INFALLIBLE BUBBLES.
(To Mr. Punch.)
"Sir,
"Although yours is not a medical journal, I am sure you will readily give insertion to a few lines, which may be rendered, by means of your enormous circulation, instrumental in the preservation of thousands of lives. Cases of recent occurrence have fearfully exemplified the fact—previously well enough established—of the dependence of Asiatic Cholera, in common with Typhus and other pestilences, on the inhalation of the gaseous products of putrefactive decomposition. These consist principally of sulphuretted hydrogen; indeed that gas is, there can be no doubt, the noxious agent. Now, Sir, I wish to direct public attention to an infallible preventive of Cholera, and every other disease of zymotic origin, which, in the form of an antidote against the gas that occasions them, is presented to us by Homœopathy. You know that the cardinal doctrine of that science is that similia similibus curantur; like cures like. Well, Sir; there is a gaseous compound analogous to, or like, sulphuretted hydrogen: I mean seleniuretted hydrogen, also called hydro-selenic acid. The inhalation of a measure of atmospheric air, otherwise pure, containing one part in ten billions of this gas, will secure any individual whatever against both Cholera, and the whole class of affections resulting from the same cause.
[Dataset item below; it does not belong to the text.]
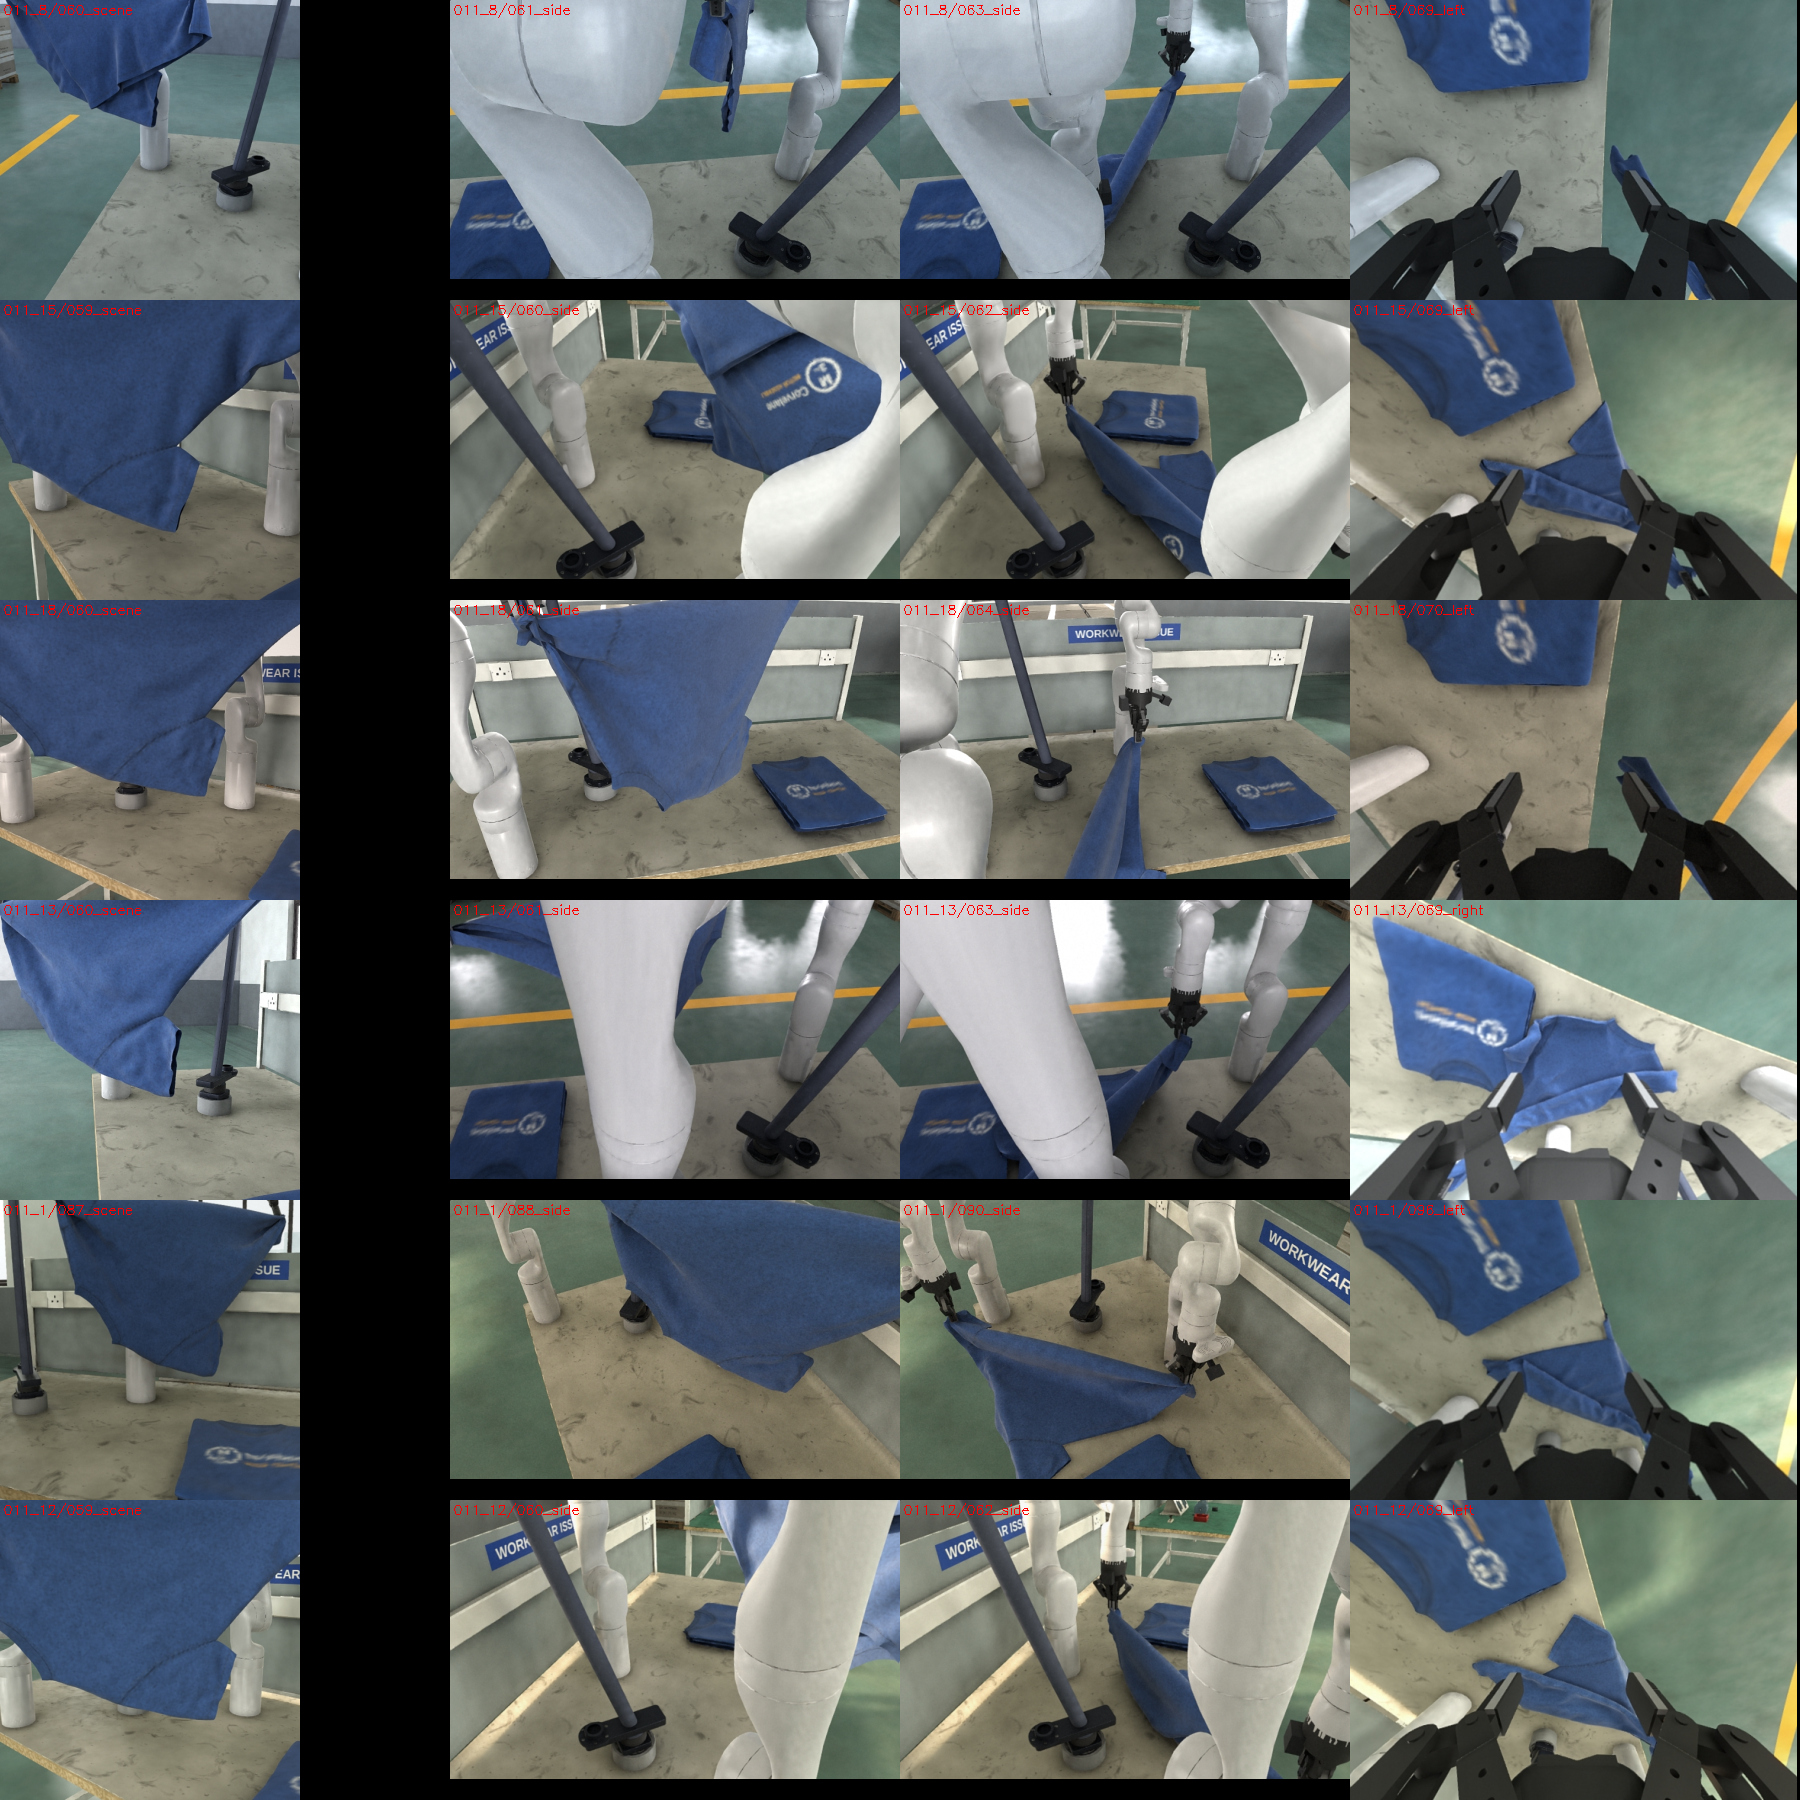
"Observe, only, that in order that the remedy may be enabled to act all impediments to its operation must be carefully removed. Sulphuretted hydrogen must cease to be breathed. The drainage of the neighbourhood should be rendered efficient; all the sewers should be flushed and trapped; all the cesspools stopped; all the graveyards closed; all the knackers' yards, bone-boilers', and catgut makers' establishments and every other description of nuisance in the neighbourhood abated.
"No other subsidiary conditions are requisite, except personal ablution, wholesome food, and abstinence from intoxicating quantities of gin, and other alcoholic fluids."
"Pestle."
Sweets to the Sweet.—Woman is a beautiful flower, that can be told, in the dark even, by its (s)talk.